I don’t worry about Big Chicken’s ability to adapt. What government and environmentalists should be concerned about is the need to encourage and support Small Chicken.
The Morisons, for example, are too small to manage the regulation and paperwork required to be truly “organic.” (Perdue can and does manage it with a growing percentage of its chickens).
There’s also a lack of smaller, independent feed mills, hatcheries and slaughter facilities that would support farms like the Morisons’.
Neither are land grant universities like the University of Maryland geared enough toward promoting Small Chicken; and ag scientists and officials there have also been guilty of soft-peddling the manure problems that Big Chicken is causing.
Even as we begin, finally, in Maryland to work on Big Chicken’s environmental problems, we’d do well to ramp up support for poultry people like the Morisons, who want to take an alternative route.

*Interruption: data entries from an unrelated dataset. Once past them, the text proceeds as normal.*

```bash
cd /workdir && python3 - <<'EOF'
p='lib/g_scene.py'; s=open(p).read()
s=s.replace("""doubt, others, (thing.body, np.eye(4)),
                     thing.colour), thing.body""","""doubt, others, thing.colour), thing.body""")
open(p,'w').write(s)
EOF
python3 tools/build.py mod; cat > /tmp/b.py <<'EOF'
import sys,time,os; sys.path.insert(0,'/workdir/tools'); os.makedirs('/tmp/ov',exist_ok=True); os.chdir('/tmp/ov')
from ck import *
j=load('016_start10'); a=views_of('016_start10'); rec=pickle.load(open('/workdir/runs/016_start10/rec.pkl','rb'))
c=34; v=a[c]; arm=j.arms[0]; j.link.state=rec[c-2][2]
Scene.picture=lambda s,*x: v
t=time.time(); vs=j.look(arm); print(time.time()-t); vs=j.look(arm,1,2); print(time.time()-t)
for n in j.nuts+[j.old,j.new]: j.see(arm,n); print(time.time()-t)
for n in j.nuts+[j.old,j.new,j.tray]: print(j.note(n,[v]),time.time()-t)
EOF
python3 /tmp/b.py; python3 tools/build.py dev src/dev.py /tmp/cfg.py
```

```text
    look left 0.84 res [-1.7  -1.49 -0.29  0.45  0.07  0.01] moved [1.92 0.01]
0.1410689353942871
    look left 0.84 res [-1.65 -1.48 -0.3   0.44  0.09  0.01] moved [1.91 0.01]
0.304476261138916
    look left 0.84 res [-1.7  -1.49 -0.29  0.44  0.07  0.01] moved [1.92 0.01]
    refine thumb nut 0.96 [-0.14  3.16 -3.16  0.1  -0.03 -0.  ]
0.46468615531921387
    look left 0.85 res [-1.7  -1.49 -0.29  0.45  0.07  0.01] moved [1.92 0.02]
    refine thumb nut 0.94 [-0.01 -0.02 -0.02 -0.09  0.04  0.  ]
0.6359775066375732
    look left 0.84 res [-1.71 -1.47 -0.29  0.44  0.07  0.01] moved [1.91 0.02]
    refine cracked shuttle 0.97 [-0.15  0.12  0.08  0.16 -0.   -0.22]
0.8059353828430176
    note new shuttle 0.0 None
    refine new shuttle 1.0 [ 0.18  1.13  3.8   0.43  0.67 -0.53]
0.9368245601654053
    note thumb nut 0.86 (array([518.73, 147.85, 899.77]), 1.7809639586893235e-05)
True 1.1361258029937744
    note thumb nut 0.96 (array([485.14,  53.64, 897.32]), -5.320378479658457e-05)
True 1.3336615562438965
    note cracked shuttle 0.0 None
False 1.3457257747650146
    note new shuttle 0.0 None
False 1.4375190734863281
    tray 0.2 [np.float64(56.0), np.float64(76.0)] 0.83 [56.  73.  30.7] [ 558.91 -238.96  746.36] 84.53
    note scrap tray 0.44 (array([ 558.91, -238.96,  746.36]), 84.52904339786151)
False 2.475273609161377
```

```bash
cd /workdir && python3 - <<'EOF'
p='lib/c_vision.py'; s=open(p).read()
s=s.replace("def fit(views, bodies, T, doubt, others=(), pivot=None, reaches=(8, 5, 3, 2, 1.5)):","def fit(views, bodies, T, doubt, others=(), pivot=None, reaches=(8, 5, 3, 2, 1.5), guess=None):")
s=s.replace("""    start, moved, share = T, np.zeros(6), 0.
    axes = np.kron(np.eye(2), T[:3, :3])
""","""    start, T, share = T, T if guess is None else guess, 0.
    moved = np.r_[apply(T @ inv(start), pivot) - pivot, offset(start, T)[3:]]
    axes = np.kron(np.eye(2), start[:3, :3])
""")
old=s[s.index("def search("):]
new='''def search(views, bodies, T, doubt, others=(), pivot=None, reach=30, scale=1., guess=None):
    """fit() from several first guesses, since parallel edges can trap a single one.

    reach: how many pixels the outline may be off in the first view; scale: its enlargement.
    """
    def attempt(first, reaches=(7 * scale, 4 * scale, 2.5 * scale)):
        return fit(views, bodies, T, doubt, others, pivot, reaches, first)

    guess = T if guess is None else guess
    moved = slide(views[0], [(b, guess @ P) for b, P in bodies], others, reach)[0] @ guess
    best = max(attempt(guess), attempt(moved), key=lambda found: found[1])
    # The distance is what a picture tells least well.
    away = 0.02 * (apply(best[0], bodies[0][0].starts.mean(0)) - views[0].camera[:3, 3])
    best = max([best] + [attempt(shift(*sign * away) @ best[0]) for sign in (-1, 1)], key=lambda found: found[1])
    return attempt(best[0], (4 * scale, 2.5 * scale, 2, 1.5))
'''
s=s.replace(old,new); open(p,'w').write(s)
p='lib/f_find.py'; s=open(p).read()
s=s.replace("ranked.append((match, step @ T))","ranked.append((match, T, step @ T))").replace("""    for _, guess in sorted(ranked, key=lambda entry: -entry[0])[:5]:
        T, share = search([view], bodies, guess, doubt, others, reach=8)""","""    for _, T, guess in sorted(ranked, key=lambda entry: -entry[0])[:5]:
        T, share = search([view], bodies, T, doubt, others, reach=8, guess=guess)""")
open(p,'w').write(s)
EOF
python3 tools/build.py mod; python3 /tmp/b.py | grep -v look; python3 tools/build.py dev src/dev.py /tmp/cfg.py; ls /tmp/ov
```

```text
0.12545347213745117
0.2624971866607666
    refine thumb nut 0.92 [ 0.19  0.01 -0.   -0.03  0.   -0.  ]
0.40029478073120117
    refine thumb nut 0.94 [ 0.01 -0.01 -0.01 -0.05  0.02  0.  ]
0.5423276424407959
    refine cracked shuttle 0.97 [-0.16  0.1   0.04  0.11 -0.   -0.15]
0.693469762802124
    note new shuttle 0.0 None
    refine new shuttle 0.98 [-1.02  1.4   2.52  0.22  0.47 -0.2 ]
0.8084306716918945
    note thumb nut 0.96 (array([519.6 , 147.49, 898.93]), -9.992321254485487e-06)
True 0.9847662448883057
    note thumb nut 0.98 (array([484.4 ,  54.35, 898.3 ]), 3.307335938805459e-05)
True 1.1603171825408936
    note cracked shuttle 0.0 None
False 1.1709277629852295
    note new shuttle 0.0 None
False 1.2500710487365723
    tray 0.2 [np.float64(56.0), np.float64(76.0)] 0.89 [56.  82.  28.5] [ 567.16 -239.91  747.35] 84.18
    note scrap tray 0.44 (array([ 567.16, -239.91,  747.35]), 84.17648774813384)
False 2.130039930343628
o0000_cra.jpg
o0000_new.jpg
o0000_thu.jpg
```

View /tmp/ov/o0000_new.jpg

Big Chicken has transformed the lands and waters of Maryland’s Eastern Shore and the Delmarva Peninsula in ways economically positive, but environmentally damaging. Small Chicken has the potential to boost the economy with less damage to the Chesapeake Bay.
Tom Horton has written about Chesapeake Bay for more than 40 years, including eight books. He lives in Salisbury, where he is also a professor of Environmental Studies at Salisbury University. Distributed by Bay Journal News Service.